In 20 days, Adam Elliott’s name will be read out amongst the other nominees for the annual Ken Stephen medal at the Dally M Awards evening. Whether his name will be read out or not is unknown however, the work within he has done within the community will always be commendable. He doesn’t need to wear a medal around his neck for fans to be proud of him. The “Mad Monday” antics this week should not change that.


After living his childhood in a household with an autistic brother, Elliott chose to use the platform the NRL granted him to make a difference to those with special needs.

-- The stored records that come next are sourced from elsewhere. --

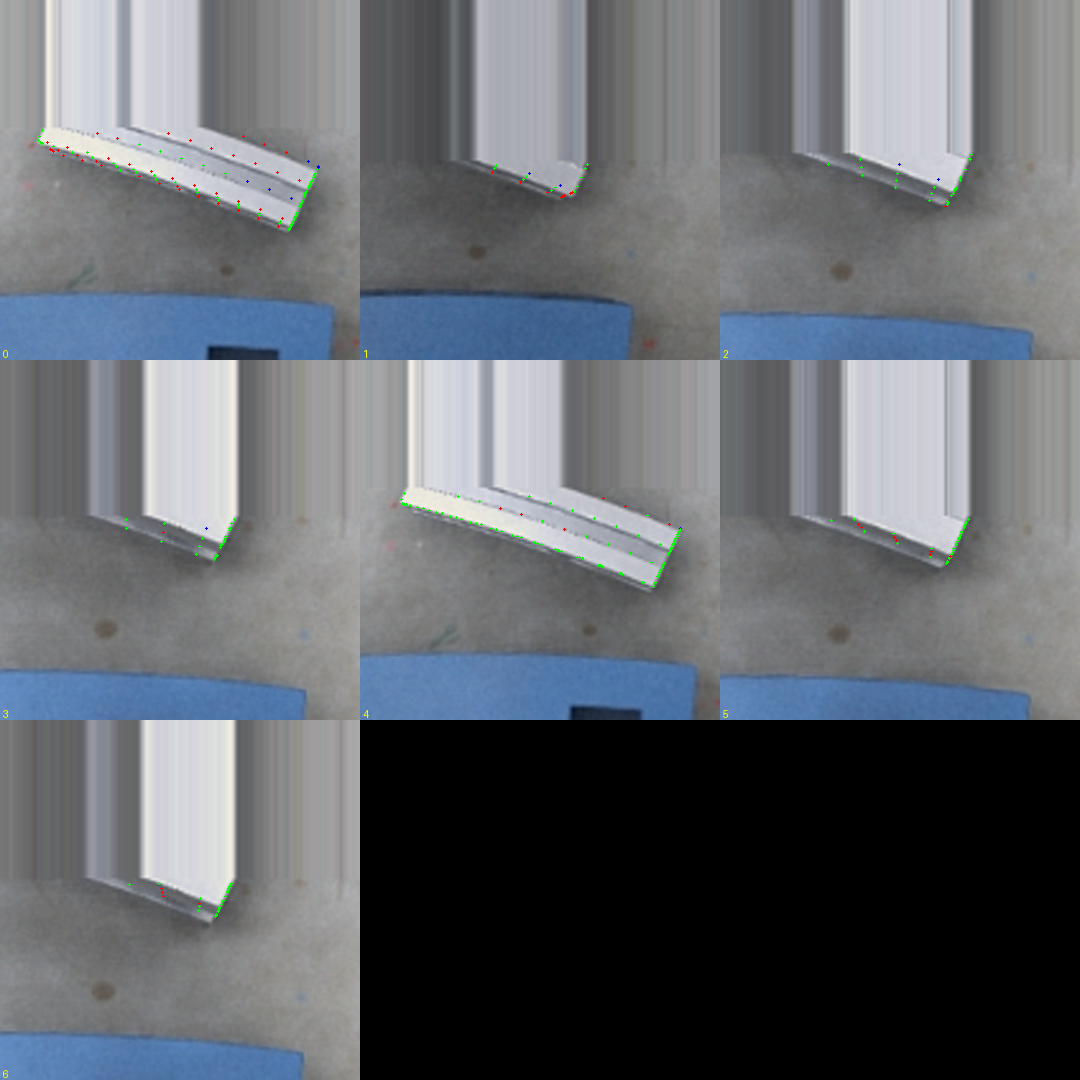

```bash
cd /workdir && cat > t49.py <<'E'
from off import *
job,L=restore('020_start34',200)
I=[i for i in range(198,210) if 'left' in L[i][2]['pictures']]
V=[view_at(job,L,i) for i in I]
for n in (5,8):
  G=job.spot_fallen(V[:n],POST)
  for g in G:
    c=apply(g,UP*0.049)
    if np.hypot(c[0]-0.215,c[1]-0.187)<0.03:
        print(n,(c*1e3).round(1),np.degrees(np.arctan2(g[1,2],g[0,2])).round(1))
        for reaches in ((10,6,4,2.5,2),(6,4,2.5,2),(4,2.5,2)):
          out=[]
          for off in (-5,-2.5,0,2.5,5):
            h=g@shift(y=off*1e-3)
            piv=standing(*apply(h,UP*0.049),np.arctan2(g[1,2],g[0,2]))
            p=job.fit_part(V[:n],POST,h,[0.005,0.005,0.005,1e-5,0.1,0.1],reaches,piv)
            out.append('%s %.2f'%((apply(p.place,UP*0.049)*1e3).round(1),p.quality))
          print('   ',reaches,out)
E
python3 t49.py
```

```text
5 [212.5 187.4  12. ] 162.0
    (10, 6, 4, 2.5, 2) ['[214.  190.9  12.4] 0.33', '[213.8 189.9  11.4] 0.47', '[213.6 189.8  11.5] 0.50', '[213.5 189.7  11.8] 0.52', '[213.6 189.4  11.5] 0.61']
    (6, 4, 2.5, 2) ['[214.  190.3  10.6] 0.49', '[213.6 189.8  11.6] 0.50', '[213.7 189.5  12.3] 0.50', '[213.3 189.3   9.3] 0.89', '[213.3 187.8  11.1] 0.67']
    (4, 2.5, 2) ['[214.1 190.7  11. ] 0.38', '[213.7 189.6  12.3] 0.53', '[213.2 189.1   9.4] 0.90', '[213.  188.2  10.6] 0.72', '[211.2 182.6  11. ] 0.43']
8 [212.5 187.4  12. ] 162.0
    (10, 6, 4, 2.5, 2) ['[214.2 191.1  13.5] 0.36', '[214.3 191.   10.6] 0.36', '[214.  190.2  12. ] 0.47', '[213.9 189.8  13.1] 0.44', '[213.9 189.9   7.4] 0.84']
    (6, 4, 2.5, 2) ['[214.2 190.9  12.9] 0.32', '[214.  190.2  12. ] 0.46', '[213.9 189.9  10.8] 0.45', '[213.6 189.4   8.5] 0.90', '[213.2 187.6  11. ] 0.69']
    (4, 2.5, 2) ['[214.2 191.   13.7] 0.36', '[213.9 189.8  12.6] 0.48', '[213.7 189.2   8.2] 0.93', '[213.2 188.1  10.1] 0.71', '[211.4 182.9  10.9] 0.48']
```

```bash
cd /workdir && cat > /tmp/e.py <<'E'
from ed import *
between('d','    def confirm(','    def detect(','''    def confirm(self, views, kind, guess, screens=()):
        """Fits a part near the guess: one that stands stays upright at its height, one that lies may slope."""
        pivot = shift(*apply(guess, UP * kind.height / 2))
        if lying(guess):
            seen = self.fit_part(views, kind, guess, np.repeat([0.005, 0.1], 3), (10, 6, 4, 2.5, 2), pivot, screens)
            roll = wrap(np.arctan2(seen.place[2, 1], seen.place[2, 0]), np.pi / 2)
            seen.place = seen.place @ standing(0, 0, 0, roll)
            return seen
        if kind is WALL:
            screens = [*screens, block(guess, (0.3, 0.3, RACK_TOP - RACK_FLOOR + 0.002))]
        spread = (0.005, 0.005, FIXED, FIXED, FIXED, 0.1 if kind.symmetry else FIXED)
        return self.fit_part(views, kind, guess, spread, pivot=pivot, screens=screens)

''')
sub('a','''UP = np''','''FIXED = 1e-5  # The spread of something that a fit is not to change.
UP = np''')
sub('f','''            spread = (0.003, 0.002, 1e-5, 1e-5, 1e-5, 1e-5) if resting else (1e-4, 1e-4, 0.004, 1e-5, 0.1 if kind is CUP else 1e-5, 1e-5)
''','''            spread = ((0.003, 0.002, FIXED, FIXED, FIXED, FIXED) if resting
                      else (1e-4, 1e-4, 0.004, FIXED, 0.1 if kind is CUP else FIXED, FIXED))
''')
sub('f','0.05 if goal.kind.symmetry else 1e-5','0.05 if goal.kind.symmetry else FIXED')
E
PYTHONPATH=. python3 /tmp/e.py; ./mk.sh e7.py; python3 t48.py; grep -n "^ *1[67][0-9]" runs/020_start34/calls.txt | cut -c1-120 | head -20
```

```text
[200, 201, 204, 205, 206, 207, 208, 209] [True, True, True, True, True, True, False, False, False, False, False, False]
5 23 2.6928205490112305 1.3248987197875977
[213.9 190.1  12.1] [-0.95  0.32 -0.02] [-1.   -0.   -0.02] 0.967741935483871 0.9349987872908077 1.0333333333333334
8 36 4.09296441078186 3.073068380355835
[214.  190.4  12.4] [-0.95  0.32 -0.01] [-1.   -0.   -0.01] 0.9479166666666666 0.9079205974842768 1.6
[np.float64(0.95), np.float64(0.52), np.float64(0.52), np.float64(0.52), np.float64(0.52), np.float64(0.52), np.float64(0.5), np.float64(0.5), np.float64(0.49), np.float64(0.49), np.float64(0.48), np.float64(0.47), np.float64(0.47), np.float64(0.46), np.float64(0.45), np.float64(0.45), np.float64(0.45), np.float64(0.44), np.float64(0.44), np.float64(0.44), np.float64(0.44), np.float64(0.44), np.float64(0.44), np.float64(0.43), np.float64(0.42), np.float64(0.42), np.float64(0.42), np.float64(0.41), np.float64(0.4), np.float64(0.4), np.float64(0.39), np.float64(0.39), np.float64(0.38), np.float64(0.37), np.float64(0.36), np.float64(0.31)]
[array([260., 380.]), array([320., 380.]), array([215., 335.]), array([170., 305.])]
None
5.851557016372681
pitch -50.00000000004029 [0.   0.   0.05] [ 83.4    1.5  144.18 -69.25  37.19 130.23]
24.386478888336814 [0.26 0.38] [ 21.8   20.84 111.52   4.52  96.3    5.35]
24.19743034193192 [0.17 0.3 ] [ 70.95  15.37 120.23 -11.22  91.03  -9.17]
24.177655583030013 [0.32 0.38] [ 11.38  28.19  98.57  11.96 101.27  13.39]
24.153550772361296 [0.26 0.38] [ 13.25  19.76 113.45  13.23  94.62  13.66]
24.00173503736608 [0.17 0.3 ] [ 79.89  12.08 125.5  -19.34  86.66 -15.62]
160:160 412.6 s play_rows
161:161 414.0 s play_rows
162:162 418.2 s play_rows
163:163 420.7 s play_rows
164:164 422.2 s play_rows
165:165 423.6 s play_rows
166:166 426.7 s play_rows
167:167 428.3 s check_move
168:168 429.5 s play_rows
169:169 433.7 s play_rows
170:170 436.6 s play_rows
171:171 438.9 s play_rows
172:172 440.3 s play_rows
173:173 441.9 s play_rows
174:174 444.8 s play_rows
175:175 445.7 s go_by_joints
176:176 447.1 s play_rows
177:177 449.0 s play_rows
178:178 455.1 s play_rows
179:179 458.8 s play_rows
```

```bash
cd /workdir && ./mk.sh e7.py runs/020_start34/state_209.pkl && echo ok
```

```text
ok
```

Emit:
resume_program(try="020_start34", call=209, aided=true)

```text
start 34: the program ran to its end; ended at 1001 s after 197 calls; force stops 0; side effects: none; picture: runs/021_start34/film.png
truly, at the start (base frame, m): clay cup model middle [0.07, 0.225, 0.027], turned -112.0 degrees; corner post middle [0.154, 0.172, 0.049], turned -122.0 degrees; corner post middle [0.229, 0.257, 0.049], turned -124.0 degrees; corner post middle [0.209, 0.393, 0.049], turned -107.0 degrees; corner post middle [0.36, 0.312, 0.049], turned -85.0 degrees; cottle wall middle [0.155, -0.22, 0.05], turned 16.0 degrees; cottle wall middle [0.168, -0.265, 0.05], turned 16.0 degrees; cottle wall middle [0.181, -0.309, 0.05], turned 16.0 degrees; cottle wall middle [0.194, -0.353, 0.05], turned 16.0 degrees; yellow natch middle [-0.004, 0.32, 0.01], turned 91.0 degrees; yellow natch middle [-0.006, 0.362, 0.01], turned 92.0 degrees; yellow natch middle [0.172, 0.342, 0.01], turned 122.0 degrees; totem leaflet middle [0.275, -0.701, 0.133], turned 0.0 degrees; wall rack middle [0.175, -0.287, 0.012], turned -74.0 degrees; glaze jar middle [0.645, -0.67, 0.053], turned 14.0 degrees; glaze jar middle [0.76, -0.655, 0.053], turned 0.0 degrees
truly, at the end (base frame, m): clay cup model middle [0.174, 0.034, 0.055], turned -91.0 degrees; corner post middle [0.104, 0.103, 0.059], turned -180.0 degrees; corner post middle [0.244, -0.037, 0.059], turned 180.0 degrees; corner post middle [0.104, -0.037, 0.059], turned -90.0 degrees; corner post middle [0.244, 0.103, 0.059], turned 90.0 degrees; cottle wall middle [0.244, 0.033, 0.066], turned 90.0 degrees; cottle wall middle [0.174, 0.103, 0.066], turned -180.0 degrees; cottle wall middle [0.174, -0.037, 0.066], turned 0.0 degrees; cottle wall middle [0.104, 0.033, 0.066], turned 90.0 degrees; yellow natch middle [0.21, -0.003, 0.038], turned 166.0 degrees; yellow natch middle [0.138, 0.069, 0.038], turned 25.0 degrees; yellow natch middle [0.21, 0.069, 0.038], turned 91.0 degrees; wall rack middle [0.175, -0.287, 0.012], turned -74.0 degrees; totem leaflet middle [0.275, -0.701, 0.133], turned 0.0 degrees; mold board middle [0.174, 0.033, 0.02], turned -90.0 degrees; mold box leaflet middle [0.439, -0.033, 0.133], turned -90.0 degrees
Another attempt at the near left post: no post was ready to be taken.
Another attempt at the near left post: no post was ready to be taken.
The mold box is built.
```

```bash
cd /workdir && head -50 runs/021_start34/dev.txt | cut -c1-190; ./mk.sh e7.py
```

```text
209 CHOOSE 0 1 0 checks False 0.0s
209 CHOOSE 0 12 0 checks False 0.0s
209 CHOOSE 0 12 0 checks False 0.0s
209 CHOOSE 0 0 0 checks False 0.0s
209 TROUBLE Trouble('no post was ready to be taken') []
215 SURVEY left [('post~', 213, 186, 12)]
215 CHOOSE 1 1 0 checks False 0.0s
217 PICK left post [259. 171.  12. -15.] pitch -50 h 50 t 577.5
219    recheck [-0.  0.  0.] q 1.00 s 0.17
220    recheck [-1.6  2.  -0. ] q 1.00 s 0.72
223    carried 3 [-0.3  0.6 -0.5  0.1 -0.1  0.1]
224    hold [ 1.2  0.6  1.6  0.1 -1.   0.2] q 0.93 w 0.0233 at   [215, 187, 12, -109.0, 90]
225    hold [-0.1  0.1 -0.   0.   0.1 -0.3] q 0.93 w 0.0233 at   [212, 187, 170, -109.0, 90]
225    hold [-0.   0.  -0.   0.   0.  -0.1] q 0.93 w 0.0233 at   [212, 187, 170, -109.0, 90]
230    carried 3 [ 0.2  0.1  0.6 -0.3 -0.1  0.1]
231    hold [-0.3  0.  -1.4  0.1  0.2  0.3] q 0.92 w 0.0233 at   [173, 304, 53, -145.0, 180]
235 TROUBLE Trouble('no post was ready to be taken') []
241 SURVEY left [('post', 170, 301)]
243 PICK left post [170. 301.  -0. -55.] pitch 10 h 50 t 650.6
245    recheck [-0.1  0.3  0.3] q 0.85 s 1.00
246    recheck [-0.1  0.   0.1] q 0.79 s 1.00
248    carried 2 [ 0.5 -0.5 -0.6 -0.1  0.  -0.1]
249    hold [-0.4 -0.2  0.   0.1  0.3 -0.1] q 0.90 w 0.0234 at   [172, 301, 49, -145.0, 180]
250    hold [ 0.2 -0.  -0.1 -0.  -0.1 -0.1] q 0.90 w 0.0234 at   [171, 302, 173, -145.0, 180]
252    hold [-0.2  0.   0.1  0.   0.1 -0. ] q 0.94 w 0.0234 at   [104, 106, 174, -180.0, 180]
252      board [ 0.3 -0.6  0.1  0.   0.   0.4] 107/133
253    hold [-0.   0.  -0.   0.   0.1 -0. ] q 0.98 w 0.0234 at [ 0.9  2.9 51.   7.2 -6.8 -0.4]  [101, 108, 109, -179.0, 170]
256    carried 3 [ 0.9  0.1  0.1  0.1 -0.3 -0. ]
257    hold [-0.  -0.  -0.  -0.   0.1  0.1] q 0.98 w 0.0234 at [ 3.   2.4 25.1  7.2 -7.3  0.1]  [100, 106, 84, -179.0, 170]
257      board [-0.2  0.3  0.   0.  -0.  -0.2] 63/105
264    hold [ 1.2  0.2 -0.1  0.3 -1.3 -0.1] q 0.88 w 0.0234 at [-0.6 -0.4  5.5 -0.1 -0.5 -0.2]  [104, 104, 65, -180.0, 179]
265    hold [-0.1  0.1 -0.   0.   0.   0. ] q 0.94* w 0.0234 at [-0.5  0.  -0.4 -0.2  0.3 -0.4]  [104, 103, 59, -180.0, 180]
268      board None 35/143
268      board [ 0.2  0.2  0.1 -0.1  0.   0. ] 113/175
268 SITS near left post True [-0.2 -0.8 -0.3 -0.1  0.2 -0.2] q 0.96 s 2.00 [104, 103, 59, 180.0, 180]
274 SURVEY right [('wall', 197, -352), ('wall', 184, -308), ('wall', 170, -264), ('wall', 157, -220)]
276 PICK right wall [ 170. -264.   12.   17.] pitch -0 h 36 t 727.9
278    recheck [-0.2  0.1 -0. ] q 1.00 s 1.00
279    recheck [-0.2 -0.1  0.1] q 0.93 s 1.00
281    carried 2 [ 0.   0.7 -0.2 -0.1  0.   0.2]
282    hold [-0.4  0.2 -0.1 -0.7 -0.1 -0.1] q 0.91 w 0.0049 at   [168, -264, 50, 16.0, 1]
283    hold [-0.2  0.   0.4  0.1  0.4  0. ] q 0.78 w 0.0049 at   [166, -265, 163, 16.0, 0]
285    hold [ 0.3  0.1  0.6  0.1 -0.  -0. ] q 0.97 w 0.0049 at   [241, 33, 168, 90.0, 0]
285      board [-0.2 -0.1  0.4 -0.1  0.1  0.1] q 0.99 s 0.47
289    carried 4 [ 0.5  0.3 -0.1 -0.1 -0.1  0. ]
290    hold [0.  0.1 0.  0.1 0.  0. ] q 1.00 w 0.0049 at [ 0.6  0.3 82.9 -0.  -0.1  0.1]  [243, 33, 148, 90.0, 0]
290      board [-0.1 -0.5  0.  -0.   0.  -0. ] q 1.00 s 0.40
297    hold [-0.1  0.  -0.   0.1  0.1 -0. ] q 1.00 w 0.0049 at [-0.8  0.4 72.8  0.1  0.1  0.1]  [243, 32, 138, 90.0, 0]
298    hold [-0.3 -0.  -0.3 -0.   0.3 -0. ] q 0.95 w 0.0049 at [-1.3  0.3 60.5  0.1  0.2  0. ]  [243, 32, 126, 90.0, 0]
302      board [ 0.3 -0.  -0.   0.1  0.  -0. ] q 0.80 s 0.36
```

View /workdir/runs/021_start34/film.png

At only 23 years of age, he teamed up with Giant Steps, the education centre, to make a difference.


The school’s goal is a simple one – provide each child or young adult with the opportunity to reach their full potential while giving families support and guidance in hopes of also improving the wider community’s understanding of autism and its complex nature. Elliott has this same goal and strives to make a difference with Giant Steps as well as with many other programs amongst the community.


A proud athlete, Elliott wants those with special needs to feel the same pride that he has the privilege of feeling every time he takes the field. He became an ambassador for the Special Olympics and has worked with the Bulldogs club to orchestrate Mini Olympics events.


While work amongst the special needs community is very close to his heart, Elliott’s generosity is widespread. He was involved in fundraising for his seaside town Tathra after bushfires tragically swept through the town, majorly affecting those close to him. While he visited his home town, he dropped into the local primary school to talk to the children about his journey through the NRL and even had a game of footy with them.  


When you ask whether players like Adam Elliott are good role models after drunken antics post season, question those he has impacted first. Ask the autistic children who can’t wipe the smiles off their faces when he is around. Ask the friends he has known for years who he hugged tightly after they lost so much in bushfires. Ask the children at Tathra Public School who proudly recognise him every time he returns. Ask his brother James.


You’ll struggle to find not just a Bulldogs fan but an NRL fan too who wouldn’t still consider Adam Elliott a great guy for our game of rugby league. NRL fans, I am begging you. Do not let this one incident tarnish your view of these guys. The NRL can be a very dark place with controversy and allegations – often, understandably. This is not one of those situations.


Adam Elliott may not win the Ken Stephen medal but if he doesn’t, it isn’t because he doesn’t deserve it. He has still offered so much to this game and no Mad Monday can change that.